- Plainfield, Georgia
- Coordinates: 32°17′20″N 83°06′44″W﻿ / ﻿32.28889°N 83.11222°W
- Country: United States
- State: Georgia
- County: Dodge
- Elevation: 364 ft (111 m)
- Time zone: UTC-5 (Eastern (EST))
- • Summer (DST): UTC-4 (EDT)
- Area code: 478
- GNIS feature ID: 332702

= Plainfield, Georgia =

Unincorporated community in Georgia, United States

Plainfield is an unincorporated community in Dodge County, Georgia, United States. The community is located near Georgia State Route 117, 7.4 mi northeast of Eastman.

== History ==
The Town of Plainfield is a rural farming community in northeast Dodge County. A railroad station was established in Plainfield and began operation in 1909. The local train, Wrightsville and Tennille Railroad, known as the "Wiggle and Twist" made a daily round-trip from Dublin through Rentz, Cadwell, and Plainfield on to Eastman.

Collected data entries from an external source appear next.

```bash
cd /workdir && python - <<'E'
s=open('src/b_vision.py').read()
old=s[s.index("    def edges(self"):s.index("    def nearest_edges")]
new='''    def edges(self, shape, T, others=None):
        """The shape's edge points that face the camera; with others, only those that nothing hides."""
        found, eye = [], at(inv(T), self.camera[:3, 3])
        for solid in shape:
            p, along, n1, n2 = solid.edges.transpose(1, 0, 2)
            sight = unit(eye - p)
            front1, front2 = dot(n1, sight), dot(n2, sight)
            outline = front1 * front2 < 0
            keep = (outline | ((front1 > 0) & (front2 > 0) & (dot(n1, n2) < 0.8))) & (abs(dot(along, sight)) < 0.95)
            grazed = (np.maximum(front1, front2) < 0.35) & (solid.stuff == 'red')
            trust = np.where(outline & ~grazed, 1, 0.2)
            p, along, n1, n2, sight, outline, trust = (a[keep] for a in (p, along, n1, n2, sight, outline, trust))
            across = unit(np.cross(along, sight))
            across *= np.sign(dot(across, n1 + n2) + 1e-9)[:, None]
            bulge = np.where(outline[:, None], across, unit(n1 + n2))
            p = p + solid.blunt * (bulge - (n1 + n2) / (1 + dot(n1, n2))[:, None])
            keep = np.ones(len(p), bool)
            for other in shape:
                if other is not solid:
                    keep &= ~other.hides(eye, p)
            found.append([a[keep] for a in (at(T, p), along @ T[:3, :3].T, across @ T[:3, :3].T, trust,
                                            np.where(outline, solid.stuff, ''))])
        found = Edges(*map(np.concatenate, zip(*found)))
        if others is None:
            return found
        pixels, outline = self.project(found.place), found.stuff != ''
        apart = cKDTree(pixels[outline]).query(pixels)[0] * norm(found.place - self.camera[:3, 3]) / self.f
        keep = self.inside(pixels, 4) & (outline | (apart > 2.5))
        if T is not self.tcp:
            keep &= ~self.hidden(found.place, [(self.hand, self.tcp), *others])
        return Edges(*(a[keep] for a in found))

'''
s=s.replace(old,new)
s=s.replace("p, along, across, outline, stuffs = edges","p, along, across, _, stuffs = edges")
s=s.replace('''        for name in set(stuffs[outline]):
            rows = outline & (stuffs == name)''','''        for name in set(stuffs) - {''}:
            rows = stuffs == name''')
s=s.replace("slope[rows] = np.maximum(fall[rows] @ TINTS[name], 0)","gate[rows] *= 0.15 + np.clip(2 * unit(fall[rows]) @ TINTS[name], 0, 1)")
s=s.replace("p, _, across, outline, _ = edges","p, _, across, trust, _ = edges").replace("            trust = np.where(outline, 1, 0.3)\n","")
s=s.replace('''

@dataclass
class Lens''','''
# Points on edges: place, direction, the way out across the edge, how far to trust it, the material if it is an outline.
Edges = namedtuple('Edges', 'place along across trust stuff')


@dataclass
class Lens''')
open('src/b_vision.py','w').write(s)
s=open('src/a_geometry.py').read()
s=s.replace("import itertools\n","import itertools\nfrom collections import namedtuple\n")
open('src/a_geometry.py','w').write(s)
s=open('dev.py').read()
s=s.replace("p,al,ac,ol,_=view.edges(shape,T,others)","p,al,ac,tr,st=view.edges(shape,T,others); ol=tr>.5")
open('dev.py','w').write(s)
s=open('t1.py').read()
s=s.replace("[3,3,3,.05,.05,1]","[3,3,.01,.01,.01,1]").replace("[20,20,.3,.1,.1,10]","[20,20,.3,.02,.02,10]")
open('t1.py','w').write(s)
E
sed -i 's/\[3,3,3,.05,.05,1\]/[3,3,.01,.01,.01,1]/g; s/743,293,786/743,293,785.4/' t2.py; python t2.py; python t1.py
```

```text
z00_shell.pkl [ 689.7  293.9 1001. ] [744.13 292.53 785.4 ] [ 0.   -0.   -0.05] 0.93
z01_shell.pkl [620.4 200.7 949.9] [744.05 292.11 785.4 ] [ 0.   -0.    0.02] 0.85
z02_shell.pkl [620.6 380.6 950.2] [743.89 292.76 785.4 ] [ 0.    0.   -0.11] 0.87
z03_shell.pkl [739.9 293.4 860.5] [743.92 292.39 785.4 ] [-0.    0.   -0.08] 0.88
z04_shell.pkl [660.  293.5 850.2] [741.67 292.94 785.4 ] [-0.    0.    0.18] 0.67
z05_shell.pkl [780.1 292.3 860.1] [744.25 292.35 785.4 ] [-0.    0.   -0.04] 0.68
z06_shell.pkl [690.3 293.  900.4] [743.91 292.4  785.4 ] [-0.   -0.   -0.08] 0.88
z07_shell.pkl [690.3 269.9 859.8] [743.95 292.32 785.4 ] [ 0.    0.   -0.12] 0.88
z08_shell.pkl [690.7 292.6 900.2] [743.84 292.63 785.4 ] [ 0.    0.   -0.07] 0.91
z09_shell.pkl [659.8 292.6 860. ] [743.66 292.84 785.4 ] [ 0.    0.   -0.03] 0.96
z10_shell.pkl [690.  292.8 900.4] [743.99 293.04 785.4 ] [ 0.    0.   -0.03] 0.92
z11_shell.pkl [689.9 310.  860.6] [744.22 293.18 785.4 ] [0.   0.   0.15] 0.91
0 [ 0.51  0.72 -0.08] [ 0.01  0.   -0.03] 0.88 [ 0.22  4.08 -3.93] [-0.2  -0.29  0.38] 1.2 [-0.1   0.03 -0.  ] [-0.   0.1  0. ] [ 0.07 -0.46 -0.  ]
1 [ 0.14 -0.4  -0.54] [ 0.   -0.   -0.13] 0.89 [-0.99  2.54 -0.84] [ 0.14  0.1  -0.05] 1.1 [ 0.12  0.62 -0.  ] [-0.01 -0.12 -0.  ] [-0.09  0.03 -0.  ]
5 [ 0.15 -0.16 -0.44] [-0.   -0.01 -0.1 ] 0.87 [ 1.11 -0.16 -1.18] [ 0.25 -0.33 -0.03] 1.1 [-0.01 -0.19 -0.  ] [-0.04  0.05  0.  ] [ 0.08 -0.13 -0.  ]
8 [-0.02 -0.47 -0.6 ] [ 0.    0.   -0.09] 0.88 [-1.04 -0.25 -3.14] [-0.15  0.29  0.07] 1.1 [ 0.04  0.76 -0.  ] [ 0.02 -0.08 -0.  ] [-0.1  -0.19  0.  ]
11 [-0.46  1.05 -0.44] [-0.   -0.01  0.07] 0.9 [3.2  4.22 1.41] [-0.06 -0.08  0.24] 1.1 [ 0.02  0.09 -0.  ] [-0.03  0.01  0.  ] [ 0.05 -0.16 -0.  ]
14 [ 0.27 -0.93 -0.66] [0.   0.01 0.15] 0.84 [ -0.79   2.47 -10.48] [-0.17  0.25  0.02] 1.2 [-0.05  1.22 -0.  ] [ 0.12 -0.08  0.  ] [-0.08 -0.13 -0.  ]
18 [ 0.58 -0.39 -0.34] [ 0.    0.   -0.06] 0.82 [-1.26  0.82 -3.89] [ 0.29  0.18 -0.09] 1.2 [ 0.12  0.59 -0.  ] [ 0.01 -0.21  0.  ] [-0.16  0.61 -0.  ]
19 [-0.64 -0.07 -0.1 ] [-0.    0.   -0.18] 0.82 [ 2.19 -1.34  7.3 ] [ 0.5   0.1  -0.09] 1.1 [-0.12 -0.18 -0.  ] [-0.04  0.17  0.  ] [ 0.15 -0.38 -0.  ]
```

A post office opened in 1909, serving until October 5, 2002, with a former zip code of 31073. It now shares a zip code with Eastman. A jail was built in 1910 but was destroyed by fire soon after. The Bank of Plainfield operated from 1911 until 1921 and served as the central point of town. A room near the rear of the bank was used as a jail. Plainfield was incorporated by the General Assembly of Georgia on August 7, 1912. The city limits of the town were 1000 yards in every direction utilizing the bank as the center.

In 1912 the city council approved a bid to build a town guardhouse, which was accomplished at the total cost of $12.50. A cotton gin and warehouse, built in 1909, operated from 1913 to 1939.

Plainfield Baptist Church was organized at a revival meeting held at the Plainfield Warehouse Company June 22, 1913. The church was accepted into the Dodge County Baptist Association in October 1913. The land on which the church is located was donated by the bank president, Dr. E. L. Smith.

At the height of its population it had a church, school, drug store, bank, doctors and several stores. In 1920 Plainfield had a population of 1,500. By 1940 the population had dropped to 673.

The W&T rail station closed in October, 1941. A fire station was organized in 1986, which is still in operation, as well Plainfield Baptist Church. A store, the Lee Supply Company, was the last store in operation, which closed in 2002 with the post office.